Dia terkekeh. "Mana mungkin aku mengabaikan dirimu begitu saja?  Tidak-tidak-tidak. Aku pasti akan mendukung mu.  Jangan khawatir!"


Pete kemudian tersenyum. "Bagaimana dengan kemampuan fisikmu?"


"Aku masih begitu jauh dari tingkatan mu. Aku hanya sampai di tingkatan tulang serigala langit. Tetapi kekuatan Qi milikku sudah mencapai Qi kuat. Sementara kau? Sudahlah, kau berlatih sama sekali tidak memperdulikan level. Tetapi aku mengerti ,kok!" ucap Dia yang membuat Pete tersenyum.


"Aku harap kita bisa bertemu lagi di arena, karena ini adalah yang terakhir kalinya kita bertarung, dan untuk pertarungan berikutnya, kita baru bisa bertemu kembali saat pengembaraan selesai."


"Dan selama itu, aku akan sangat merindukan keusilanmu."


Pete terkekeh.
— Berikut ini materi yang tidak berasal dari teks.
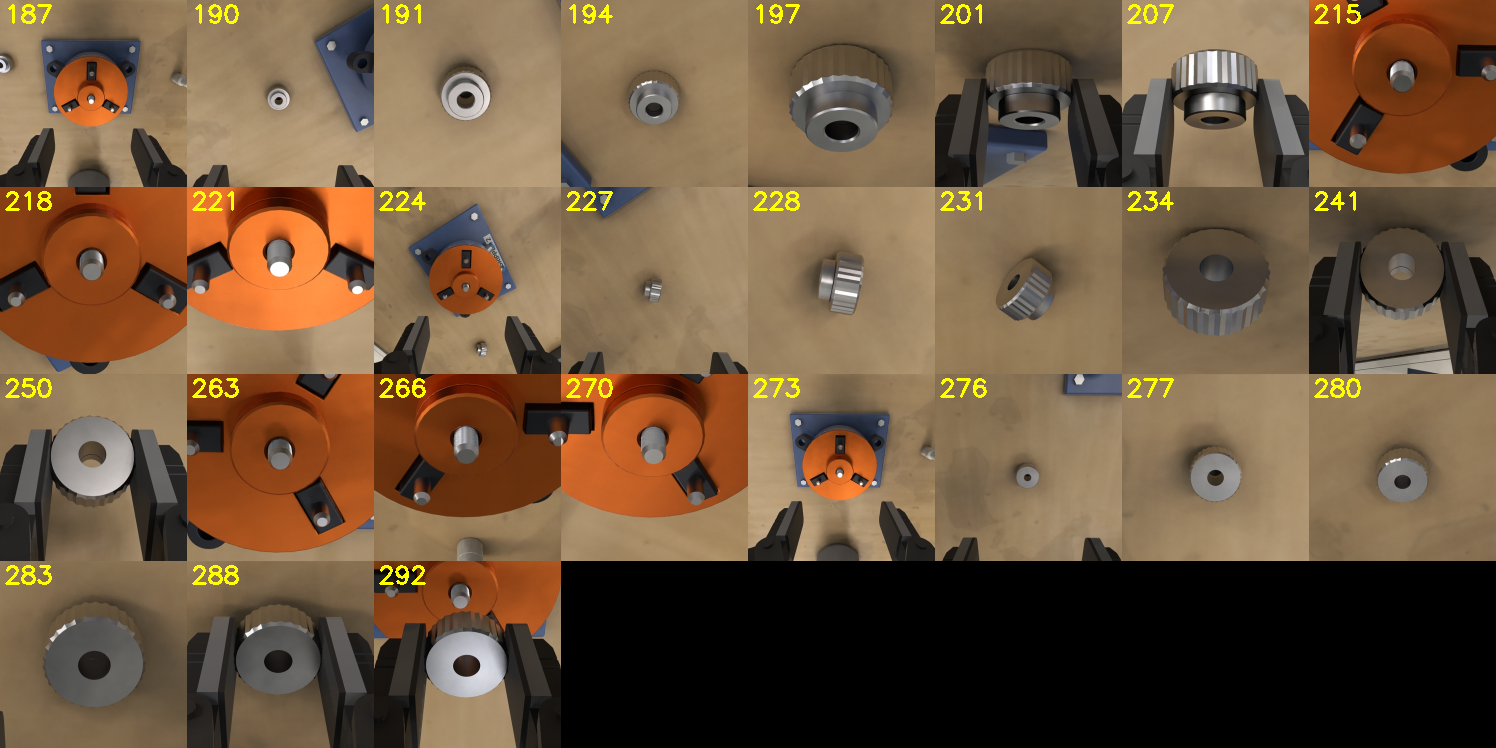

Kemudian tanpa diduga tangannya telah melingkari pinggang gadis itu yang membuat pipinya merona. "Pete, jangan memelukku seperti itu tanpa pemberitahuan dariku. Sungguh aku malu."


Pete malah semakin ingin tertawa. "Di suatu hari, aku yakin kau akan merindukan keributan seperti ini."


Dia berbalik dan secara mengejutkan, gadis itu mendaratkan ciuman di bibir Pete, bahkan memperdalam ciuman tersebut yang membuat Pete membeku, seolah tidak dapat bergerak.


Entah dorongan dari mana, Dia bergerak tanpa terduga seperti itu. Namun Pete mulai menutup mata dan kemudian membalas ciuman tersebut, sampai gadis itu kehabisan nafasnya.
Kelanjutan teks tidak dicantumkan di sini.